The lack of aggregate growth now in cases in a particular country or region either means (a) you haven't got B117 yet (be happy) or (b) it is present but growing from low levels (as it did in the UK in September/October). (b) is both realistic and the very high risk situation.
A reminder that this virus causes a nasty disease (COVID) which often leads to death. This means that when the virus moves through the population the healthcare service has extraordinary patient pressure, far, far beyond the capabilities for it to match.
What to do? This is complex and ultimately has to work inside a country's and region's response, and most of it is obvious. I am not a pro at this but I do have broad scientific expertise and keep touch with experts across fields. These are just my views, informed by this network
1. No stone should be left unturned on improving vaccination rates. Vaccination in a risk stratification manner will reduce - potentially quite radically - the health care capacity issues.
1. (cont). It is clear from the vaccination rates in Israel, Bahrain, UK, US and Denmark that one can vaccinate at a reasonable rate in countries - Israel being a stand out performer - but all these countries doing reasonably well.
2. One should gather S-gene target failure tests over the 69-70 deletion, and sequence a subset of these (randomly drawn ideally) to be able to plot growth of B117 in a country. Ideally one randomly sequences a subsets of positives regardless of test (as UK+DK have been doing).
3. If B117 levels are low one should use S-gene target failure tests to prioritise TTI levels around S-gene target failures (the false positives for it not being B117 is probably fine to tolerate)
4. As B117 grows one will have to move to more blanket lockdown measures. Across the pandemic the mistake is often to have to see solid evidence of growth; I would urge not making this mistake and "go early, go hard"
Ultimately 2, 3 and 4 are about slowing the growth of B117 - ie, tactics for a strategic aim. The strategic aim is 1 - vaccination. Nothing - nothing - should slow down safe progressive vaccination in any setting.
Finally as ever this is not a competition between nations; despite the sometimes intense inward looking discussions inside countries this is about humans vs virus; we need to help ourselves be safe; our family; our neighbours; our global humanity.
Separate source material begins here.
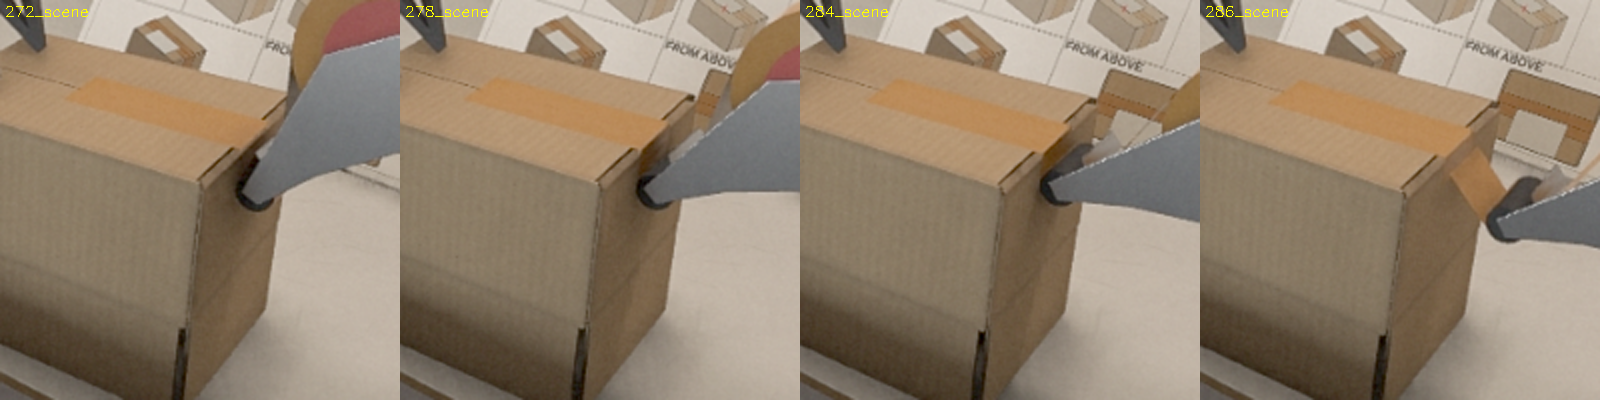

Cheesy but nevertheless true.

• • •

Missing some Tweet in this thread? You can try to force a refresh
 

Keep Current with Ewan Birney

Ewan Birney Profile picture

Stay in touch and get notified when new unrolls are available from this author!

Read all threads

This Thread may be Removed Anytime!

PDF

Twitter may remove this content at anytime! Save it as PDF for later use!

Try unrolling a thread yourself!

how to unroll video
  1. Follow @ThreadReaderApp to mention us!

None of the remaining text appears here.